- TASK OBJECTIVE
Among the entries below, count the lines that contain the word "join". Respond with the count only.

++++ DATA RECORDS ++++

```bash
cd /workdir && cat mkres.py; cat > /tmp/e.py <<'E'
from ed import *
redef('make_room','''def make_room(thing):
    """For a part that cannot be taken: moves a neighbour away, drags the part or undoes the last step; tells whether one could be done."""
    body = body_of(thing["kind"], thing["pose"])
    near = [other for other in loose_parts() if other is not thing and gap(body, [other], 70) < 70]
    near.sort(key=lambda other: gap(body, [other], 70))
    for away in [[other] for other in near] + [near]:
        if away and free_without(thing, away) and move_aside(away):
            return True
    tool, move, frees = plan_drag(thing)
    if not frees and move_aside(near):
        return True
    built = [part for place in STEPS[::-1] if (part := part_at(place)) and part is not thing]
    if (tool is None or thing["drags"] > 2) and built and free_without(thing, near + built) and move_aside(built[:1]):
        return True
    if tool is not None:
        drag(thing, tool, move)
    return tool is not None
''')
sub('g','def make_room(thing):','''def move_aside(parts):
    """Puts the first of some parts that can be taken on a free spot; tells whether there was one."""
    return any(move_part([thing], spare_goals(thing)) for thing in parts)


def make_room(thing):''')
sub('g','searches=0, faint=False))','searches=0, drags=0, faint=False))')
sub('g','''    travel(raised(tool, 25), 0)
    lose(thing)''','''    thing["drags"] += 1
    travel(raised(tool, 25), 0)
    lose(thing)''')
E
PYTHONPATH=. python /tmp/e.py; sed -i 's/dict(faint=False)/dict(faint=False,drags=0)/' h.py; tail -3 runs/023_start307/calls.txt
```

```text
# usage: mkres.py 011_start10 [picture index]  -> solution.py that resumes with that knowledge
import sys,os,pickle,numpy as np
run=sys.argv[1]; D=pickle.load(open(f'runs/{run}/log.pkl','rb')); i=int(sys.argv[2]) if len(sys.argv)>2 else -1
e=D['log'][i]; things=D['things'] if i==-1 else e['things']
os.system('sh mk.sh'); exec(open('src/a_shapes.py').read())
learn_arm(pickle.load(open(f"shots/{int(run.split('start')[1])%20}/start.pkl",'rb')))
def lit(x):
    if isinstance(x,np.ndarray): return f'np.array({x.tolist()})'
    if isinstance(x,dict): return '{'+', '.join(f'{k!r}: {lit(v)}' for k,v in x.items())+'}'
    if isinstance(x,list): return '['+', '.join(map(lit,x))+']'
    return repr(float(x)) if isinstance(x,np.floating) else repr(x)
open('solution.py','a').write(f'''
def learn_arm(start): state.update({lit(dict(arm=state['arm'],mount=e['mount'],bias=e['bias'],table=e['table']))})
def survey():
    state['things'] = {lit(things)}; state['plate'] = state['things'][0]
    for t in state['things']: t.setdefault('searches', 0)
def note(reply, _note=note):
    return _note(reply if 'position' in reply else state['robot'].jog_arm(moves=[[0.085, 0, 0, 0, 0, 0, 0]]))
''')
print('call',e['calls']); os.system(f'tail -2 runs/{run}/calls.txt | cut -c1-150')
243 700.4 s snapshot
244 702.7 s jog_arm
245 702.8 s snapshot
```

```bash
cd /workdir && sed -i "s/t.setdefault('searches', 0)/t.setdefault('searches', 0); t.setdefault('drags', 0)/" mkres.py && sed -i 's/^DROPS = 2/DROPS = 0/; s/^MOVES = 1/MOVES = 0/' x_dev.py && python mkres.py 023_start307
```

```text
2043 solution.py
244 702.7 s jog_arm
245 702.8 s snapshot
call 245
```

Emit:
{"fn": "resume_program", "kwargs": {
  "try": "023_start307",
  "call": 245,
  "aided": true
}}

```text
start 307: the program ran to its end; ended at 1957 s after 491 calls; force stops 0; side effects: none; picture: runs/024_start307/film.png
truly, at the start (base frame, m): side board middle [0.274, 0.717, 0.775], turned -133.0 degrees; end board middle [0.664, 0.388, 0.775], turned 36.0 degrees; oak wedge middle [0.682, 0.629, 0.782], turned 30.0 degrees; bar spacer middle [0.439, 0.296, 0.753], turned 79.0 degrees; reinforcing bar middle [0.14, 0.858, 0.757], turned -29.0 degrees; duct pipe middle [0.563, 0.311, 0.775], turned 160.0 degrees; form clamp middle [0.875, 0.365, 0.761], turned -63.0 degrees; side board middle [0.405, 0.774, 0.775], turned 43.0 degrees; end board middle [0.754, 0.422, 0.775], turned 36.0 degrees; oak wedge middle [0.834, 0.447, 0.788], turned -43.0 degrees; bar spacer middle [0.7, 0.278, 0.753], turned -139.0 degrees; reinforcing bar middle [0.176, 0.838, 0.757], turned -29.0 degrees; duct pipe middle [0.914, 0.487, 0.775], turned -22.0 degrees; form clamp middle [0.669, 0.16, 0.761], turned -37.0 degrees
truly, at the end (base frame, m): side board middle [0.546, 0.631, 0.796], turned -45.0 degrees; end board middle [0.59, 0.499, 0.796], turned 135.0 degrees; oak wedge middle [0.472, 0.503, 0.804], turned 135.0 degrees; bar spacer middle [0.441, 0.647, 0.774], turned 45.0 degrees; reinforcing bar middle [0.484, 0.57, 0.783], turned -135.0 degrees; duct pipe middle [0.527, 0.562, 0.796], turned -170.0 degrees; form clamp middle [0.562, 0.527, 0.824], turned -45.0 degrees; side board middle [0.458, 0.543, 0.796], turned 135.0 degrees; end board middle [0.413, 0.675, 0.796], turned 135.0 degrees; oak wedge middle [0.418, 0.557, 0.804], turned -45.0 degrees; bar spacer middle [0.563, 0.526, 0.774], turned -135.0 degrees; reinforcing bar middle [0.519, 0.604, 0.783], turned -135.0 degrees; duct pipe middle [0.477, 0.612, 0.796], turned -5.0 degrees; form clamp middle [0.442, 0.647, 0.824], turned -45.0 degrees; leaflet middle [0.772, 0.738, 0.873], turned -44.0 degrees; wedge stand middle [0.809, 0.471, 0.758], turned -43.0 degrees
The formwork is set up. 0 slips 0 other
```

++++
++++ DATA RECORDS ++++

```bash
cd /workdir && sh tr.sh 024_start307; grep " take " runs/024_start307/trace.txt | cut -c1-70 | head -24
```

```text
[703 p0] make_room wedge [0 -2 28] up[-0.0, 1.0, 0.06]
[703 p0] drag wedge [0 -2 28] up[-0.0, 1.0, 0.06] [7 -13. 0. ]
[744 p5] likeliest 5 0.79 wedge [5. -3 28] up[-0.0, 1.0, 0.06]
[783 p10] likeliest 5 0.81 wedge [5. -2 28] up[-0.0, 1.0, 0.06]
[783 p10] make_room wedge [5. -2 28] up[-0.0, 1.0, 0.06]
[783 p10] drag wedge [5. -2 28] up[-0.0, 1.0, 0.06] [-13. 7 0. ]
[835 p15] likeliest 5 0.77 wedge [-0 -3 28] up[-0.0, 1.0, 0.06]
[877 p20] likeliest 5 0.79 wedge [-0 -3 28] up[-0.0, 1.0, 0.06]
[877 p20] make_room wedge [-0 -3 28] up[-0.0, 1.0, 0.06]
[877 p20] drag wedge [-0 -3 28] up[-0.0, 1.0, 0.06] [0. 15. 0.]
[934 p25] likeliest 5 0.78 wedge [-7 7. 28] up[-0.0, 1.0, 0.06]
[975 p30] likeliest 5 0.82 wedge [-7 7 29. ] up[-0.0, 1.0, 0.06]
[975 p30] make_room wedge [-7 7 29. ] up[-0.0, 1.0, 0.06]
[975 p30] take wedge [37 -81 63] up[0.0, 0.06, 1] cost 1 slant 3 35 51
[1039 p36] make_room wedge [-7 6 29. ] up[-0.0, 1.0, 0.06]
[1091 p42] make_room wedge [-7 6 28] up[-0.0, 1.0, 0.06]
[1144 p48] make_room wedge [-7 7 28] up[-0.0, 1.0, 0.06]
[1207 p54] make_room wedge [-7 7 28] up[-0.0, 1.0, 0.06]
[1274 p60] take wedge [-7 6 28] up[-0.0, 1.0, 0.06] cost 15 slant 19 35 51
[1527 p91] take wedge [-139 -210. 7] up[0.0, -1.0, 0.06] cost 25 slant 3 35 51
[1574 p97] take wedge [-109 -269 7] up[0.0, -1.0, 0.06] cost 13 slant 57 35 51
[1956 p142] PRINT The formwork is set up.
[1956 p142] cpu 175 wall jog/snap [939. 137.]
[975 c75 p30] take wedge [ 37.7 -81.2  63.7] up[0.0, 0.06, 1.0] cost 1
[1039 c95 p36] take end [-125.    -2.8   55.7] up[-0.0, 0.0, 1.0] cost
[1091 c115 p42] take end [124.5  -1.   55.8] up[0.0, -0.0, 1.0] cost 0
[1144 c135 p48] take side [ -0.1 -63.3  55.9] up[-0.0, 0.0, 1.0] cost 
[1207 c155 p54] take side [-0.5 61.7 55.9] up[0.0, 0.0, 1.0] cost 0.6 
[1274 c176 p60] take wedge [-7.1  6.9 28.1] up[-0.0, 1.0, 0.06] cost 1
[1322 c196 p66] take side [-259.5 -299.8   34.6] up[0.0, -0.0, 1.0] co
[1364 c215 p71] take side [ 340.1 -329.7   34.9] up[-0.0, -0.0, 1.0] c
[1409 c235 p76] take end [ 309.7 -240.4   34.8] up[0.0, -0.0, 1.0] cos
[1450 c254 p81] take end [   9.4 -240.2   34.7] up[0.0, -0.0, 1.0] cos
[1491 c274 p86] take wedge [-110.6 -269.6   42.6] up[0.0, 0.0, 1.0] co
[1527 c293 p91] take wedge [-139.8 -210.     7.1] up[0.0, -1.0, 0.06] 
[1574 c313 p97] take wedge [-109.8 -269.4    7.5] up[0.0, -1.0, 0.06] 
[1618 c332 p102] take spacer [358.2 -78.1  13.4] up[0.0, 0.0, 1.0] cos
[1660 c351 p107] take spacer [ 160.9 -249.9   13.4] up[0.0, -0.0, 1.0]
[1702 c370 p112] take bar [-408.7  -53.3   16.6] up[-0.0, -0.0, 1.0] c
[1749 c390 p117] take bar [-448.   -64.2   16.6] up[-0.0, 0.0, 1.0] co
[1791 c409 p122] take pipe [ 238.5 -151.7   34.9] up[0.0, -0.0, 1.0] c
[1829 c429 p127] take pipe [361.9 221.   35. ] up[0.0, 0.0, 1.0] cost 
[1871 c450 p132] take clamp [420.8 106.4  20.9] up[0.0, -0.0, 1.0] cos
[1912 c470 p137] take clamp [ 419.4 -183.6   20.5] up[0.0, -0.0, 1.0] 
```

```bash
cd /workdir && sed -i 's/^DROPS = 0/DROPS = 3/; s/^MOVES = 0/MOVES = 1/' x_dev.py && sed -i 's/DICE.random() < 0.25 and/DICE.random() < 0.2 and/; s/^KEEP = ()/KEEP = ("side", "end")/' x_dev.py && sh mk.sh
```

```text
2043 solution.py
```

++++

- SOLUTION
2